Slapstick comedy has inspired countless funnymen, from Charlie Chaplin to Jerry Lewis, to perform outrageous feats of physical comedy over the years. However, few performers define slapstick comedy as well as The Three Stooges. Starting with a series of short films, these gifted comedians put themselves through no end of contortions and mock-fights to make audiences around the world laugh. In the process, they became the most influential slapstick comedians of all time.

Like many early film comedians, The Three Stooges had a vaudeville background. Brothers Moe Howard and Samuel “Shemp” Howard worked together with Larry Fine and Fred Sanborn as The Racketeers, a quartet of sidekicks to vaudeville comedy legend Ted Healy. The Racketeers usually bumbled around, suffering much comedic abuse at the hands of the aggressive Healy.

The group broke new ground in 1930 when they appeared in their first film Soup To Nuts. After this film, Shemp and Fred left to pursue solo careers and were replaced by another Howard brother, Jerome (a.k.a. “Curly”) and straight woman Bonny Bonnell.

Ted Healy and his Racketeers returned to film in 1933 with Turn Back The Clock. They would go on to appear in another eight films through 1934, the last being The Big Idea. At this point, Moe, Curly and Larry set out to find fame on their own.

The trio took on the collective moniker ‘The Three Stooges’ and signed a contract with Columbia Pictures to produce a series of short comedies that would accompany feature-length Columbia films. The series became an instant hit in its in its first year as audiences fell in love with the over-the-top antics of The Three Stooges.

The Three Stooges quickly developed an effective formula that was the basis for almost all of their shorts. In most cases, the group would bumble their way into a new profession (doctors, lawyers, prize fighters, palace guards) and immediately begin setting the world on its ear with their clumsy antics. There were often “dames” involved, who would leave the boys lovestruck as they ended up either fighting for their honor or fighting each other for the ladies’ hands in marriage. Although the plots remained the same, the stories occasionally took place in past eras for variety, including medieval times (Restless Knights) and the Civil War (Uncivil Warriors).

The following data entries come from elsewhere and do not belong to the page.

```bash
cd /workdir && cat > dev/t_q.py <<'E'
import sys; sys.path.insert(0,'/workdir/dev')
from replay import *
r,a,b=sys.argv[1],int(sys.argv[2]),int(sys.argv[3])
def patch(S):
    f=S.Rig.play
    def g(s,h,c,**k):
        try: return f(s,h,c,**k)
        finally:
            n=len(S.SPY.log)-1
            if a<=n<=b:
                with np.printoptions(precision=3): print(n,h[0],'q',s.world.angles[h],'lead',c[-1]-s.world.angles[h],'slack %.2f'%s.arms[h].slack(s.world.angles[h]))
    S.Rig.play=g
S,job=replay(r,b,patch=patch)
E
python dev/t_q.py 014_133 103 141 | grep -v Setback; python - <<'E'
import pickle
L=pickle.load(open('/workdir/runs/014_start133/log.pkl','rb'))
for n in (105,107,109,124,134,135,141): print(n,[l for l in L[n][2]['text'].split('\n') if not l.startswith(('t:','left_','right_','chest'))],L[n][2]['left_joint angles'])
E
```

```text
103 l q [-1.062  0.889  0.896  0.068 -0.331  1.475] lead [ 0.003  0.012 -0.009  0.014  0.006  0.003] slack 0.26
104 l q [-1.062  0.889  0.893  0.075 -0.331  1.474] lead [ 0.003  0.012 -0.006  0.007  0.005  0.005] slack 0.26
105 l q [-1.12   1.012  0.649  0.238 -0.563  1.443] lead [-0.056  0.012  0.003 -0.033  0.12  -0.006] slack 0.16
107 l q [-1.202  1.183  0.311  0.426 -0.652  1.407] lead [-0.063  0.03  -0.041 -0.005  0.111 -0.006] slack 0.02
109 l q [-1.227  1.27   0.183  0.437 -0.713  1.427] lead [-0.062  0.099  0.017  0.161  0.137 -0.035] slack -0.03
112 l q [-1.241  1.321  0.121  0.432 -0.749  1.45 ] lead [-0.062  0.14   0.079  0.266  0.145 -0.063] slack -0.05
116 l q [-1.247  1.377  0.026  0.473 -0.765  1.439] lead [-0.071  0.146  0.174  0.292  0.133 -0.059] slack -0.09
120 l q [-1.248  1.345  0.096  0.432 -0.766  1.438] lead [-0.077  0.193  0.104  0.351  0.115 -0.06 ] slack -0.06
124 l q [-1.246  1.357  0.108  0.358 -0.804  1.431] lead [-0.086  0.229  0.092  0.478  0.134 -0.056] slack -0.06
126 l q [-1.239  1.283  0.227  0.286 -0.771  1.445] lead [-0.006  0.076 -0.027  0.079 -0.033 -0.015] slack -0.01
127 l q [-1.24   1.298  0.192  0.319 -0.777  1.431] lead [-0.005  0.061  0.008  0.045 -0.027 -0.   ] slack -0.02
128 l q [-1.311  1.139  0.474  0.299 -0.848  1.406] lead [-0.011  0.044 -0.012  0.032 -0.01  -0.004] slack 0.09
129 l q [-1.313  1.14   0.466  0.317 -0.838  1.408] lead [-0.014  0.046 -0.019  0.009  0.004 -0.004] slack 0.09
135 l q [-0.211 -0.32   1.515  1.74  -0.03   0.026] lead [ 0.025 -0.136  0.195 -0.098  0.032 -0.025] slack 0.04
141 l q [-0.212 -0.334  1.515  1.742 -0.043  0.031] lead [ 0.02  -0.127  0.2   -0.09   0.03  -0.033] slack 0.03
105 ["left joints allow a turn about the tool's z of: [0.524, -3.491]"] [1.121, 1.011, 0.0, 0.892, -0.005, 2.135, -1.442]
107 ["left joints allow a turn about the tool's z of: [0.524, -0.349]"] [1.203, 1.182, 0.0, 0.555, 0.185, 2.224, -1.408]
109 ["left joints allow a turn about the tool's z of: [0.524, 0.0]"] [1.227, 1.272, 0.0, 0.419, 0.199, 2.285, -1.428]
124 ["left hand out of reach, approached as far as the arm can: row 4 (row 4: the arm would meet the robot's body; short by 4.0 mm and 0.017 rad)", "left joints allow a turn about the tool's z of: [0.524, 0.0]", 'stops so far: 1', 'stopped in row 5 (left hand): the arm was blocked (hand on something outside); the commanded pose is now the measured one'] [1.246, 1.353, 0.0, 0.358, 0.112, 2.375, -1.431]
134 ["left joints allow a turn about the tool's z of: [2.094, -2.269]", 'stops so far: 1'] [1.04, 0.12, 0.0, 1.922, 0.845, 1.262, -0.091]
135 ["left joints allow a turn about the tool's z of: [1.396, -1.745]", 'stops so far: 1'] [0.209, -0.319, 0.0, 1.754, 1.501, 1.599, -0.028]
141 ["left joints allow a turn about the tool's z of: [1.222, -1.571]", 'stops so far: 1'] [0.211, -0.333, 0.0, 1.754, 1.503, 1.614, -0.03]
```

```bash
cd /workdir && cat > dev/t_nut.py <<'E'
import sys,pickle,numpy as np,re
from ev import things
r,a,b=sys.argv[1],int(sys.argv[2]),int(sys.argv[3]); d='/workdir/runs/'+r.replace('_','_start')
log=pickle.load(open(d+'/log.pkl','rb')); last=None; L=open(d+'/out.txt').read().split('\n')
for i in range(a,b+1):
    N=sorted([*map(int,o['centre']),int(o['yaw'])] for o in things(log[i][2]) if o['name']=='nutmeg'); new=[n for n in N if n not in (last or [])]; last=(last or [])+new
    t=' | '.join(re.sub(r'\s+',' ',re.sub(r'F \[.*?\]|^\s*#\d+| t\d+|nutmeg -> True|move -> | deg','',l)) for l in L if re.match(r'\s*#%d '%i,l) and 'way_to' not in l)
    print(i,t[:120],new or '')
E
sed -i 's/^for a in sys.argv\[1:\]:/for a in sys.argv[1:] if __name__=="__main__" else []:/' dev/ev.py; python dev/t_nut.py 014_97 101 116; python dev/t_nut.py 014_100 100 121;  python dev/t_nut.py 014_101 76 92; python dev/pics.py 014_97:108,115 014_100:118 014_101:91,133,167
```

Regardless of the setting, plot or period, the focus was always on the Stooges' antics. Moe was the aggressive one, always calling the shots and never hesitating the slap or hit the others if they didn’t go along with him. Larry never wanted any trouble, always dragging his feet at any sign of danger and often whining over their misfortunes. Curly had a combination of child-like innocence and rambunctious good will that would later serve Lou Costello well in his comedy partnership with Bud Abbott. Curly did, however, have a show-off streak that often got them all into trouble.

Long stretches of each short would be devoted to the lowbrow joy of watching the trio slap, tweak, punch, and poke each other. These antics were often punctuated by Curly’s unique schtick, which included making nutty noises like “nyuk-nyuk-nyuk” and doing strange interpretive dances where he would rub his hands over his face very fast, stamp his feet, and bark like a dog. However, none of the over-the-top brutality ever came off as unpleasant or threatening because it was done a cartoonish style, complete with wacky sound effects. These set-pieces set a tone for modern slapstick that is still followed by comedians today.

Between 1934 and 1947, Moe, Curly and Larry produced an amazing 97 short comedy films. Fan favorites from this era include Hoi Polloi, Violent Is The Word For Curly, In The Sweet Pie and Pie and Micro-Phonies. Three Little Pigskins is notable for an early appearance by future comedy legend Lucille Ball. The patriotic trio also satirized Adolf Hitler not once, but twice in You Nazty Spy and I’ll Never Heil Again. During this period, the Stooges also appeared in the occasional feature like Time Out For Rhythm.

When Curly suffered a stroke in 1946, he was forced to retire from the act. Shemp returned to take his place, and the series resumed with 1947’s Fright Night, which featured the Stooges as managers of a prize fighter who get into trouble with mobsters. Although not as out-and-out wild as Curly, Shemp still managed to attract plenty of attention with his double-takes and priceless facial reactions (especially the inimitable face he made whenever he got knocked out). The new lineup of the stooges made an impressive 80 shorts, including two in 3-D (Spooks and Pardon My Backfire).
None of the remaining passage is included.